Wang Xiao-Jie, Chi Pan, Lin Hui-Ming, Lu Xing-Rong, Huang Ying, Xu Zong-Bin, Huang Sheng-Hui, Sun Yan-Wu, Ye Dao-Xiong, Yu Qian
Department of Colorectal Surgery, Union Hospital, Fujian Medical University, Fuzhou, Fujian 350001, People's Republic of China.
Department of Pathology, Union Hospital, Fujian Medical University, Fuzhou, Fujian 350001, People's Republic of China.
Oncotarget. 2016 Nov 29;7(48):78487-78498. doi: 10.18632/oncotarget.10965.
Local excision is an alternative to radical surgery that is indicated in patients with locally advanced rectal cancer (LARC) who have a good response to chemoradiotherapy (CRT).

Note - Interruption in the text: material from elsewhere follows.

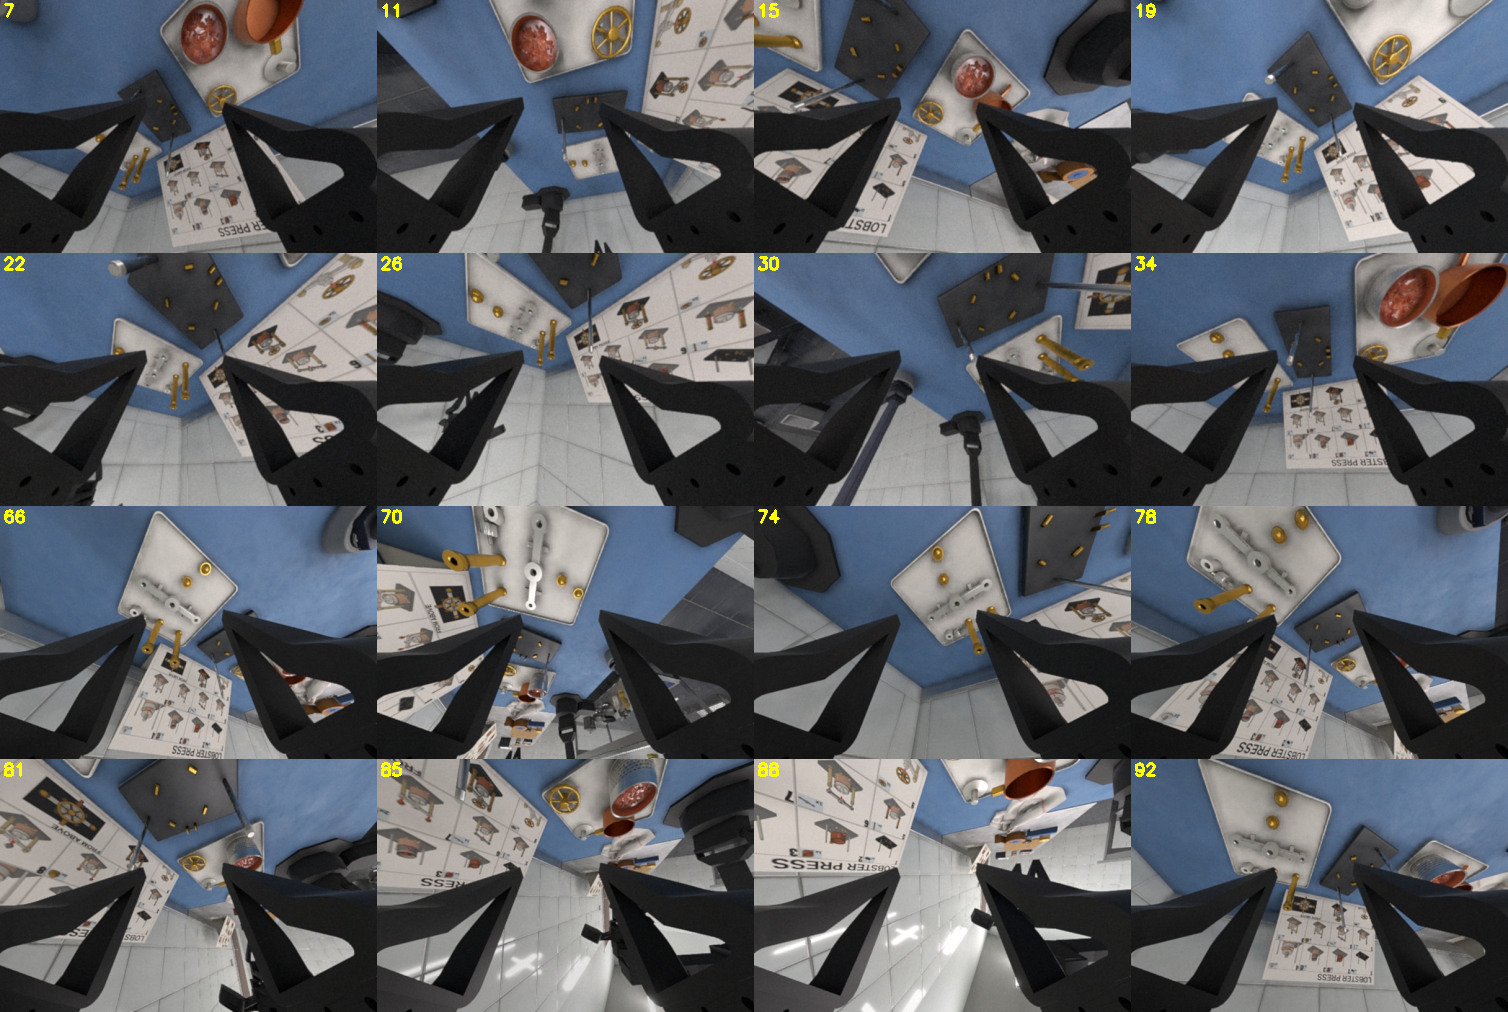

Regional lymph node status is a major uncertainty during local excision of LARC following CRT. We retrospectively reviewed clinicopathologic variables for 244 patients with LARC who were treated at our institute between December 2000 and December 2013 in order to identify independent predictors of regional lymph node metastasis. Multivariate analysis of the training sample demonstrated that histopathologic type, tumor size, and the presence of lymphovascular invasion were significant predictors of regional nodal metastasis. These variables were then incorporated into a scoring system in which the total scores were calculated based on the points assigned for each parameter. The area under the curve in the receiver operating characteristic analysis was 0.750, and the cutoff value for the total score to predict regional nodal metastasis was 7.5. The sensitivity of our system was 73.2% and the specificity was 69.4%. The sensitivity was 77.8% and the specificity was 51.2% when the scoring system was applied to the testing sample. Using this system, we could accurately predict regional nodal metastases in LARC patients following CRT, which may be useful for stratifying patients in clinical trials and selecting potential candidates for organ-sparing surgery following CRT for LARC.
局部切除是根治性手术的一种替代方法,适用于对放化疗(CRT)反应良好的局部晚期直肠癌(LARC)患者。区域淋巴结状态是CRT后LARC局部切除过程中的一个主要不确定因素。我们回顾性分析了2000年12月至2013年12月期间在我院接受治疗的244例LARC患者的临床病理变量,以确定区域淋巴结转移的独立预测因素。对训练样本的多因素分析表明,组织病理学类型、肿瘤大小和淋巴管侵犯的存在是区域淋巴结转移的重要预测因素。然后将这些变量纳入一个评分系统,其中总分数是根据为每个参数分配的分数计算得出的。受试者工作特征分析中的曲线下面积为0.750,预测区域淋巴结转移的总分临界值为7.5。我们系统的敏感性为73.2%,特异性为69.4%。当将评分系统应用于测试样本时,敏感性为77.8%,特异性为51.2%。使用该系统,我们可以准确预测CRT后LARC患者的区域淋巴结转移,这可能有助于在临床试验中对患者进行分层,并为CRT后LARC的保留器官手术选择潜在候选者。